I liked this new word. It sounded posh and very adult-like.
She nodded and kissed me on my forehead.
Then I took to the streets in big strides. I rolled the heavy luggage down the desert road. My parents lagged behind me. I was in front of them throughout the walk to our rented house.
We normally travelled two places in a year. We became good at adapting and good at languages. We knew how to pack light and we were street-smart. The three of us bonded well and we were close.
I believed I was brilliant. The word was kept in my memory till this day. Yet I did not tell anyone that I was brilliant or anything like that. It was like my secret alone. Such were the irrationalities of childhood.
When I was eighteen, I opted to stay put. I just grew tired of all the travelling. I was world-weary. I did not find travelling satisfying. I felt my life lacked meaning.
Why couldn't we stay a little longer if we liked the place?
Why must we always leave?
These two questions popped into my head often now. My parents said they liked to see more and more. They were naturally curious people.
Yet, I felt sorry for them. I felt that they were afraid to be rooted somewhere. They feared commitment. Their life did not have a purpose. Why, after eighteen years of travelling, have they not found solace somewhere?
I told them one day that I wanted to stay put somewhere. So happened that we were in a town called Solav. I said I wanted to stay here. Not that I knew the place well, not that I had any friends. I just did not want to live like a nomad anymore.
I told my parents that it would be so much better for my education. I wanted to go to university and if I did, I would have to stay put. It would be better now than later.
After much deliberation, my parents rationalized that it would be good for me to stay while they left me on my own. At first it was scary but exciting. I was finding new meaning in life; in independence at least. I was happy to stay here, in a small town.
I made friends. I attended university and five years later, I graduated with an honours degree in linguistics.
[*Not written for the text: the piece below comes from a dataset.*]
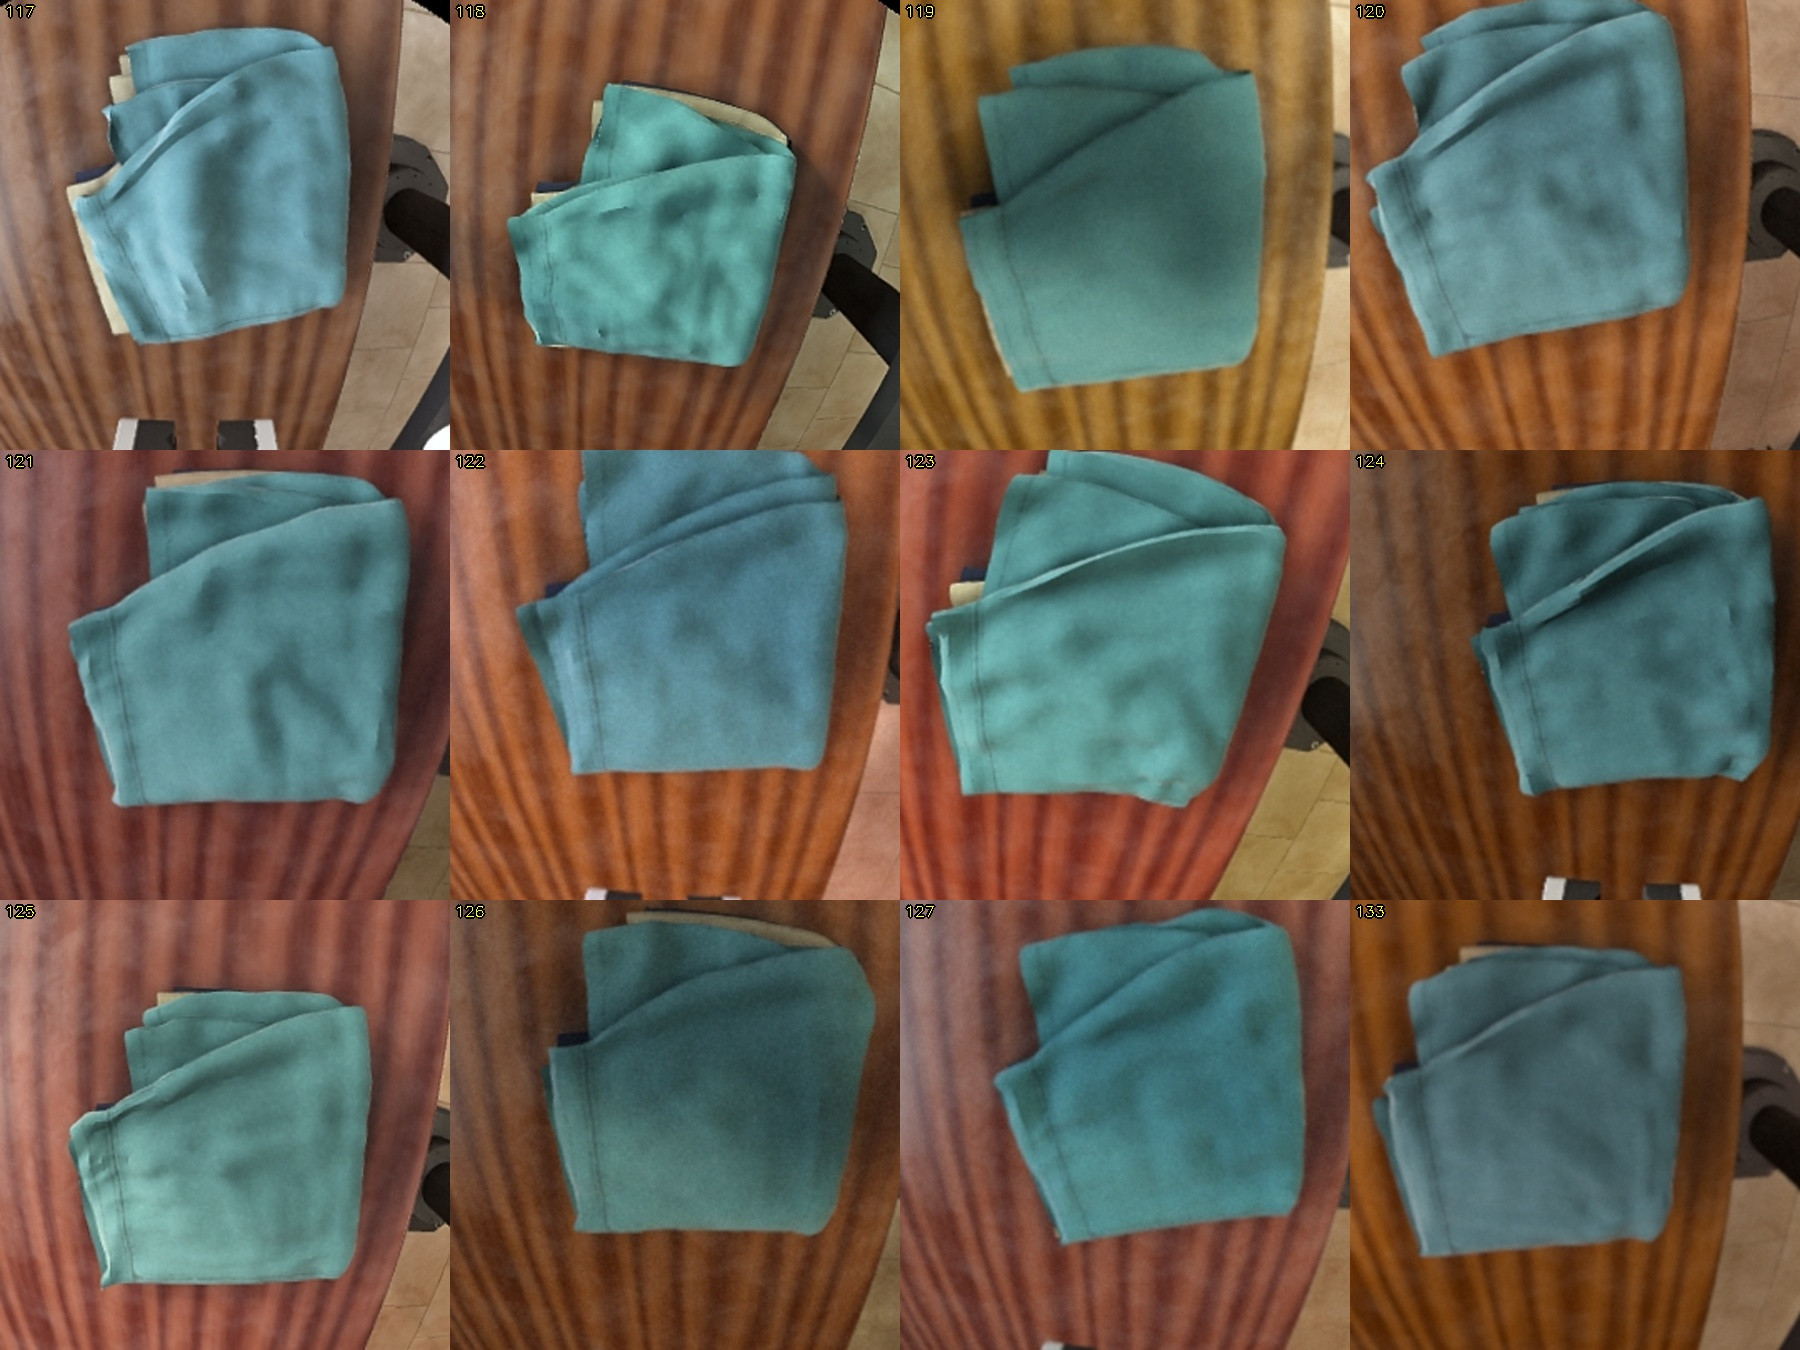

I started on a new job, but it seemed the curse of travelling came to me again. Due to economic recession, I was unable to land a desk job. I could only find this interpreting job which required me to travel as and when needed. And it was often needed.
Yet, ironically, travelling again after five years made me realize how much I missed the sense of trepidation of going to a new place. I wondered why I was never at home in one place. I felt a kind of solidarity everywhere and anywhere. Perhaps due to my upbringing, I had learnt to create this vision of inner peace in my heart no matter where I was.
In one of these travels, I landed in the town of Augusta. My day-time job required me to interpret from their native language into English. I was interpreting friendly closed-door discussions with senior government officials there with those who represented my company in an oil deal. By night I was free to explore the city.
I was not very adventurous by nature. My whole life seemed to be dictated by a litany of events and the consequences which I were taking were a result of the events. The cafΓ© which I wanted to go to was closed, so I ended up in the bar next door.
I guess the bar was a small-time bar where everyone knew everyone. People, mostly men were talking to each other while I was alone with a margarita.
The atmosphere was dark and noisy and I did not like it at all. Once in a while was okay, but I still felt it was too much.
I left with hardly a sip of the margarita.
"Waste not, want not, eh?" A smooth voice sounded into my ear like a gong. Whoever he was, he spoke right into my ear, causing me to jump out of my skin.
It was so loud, and I was a softie when it came to noise.
I turned upwards to the voice and at the same time, my cheeks brushed into his rough stubble. Again, causing me to jump.
I looked at this man, mesmerized for a while.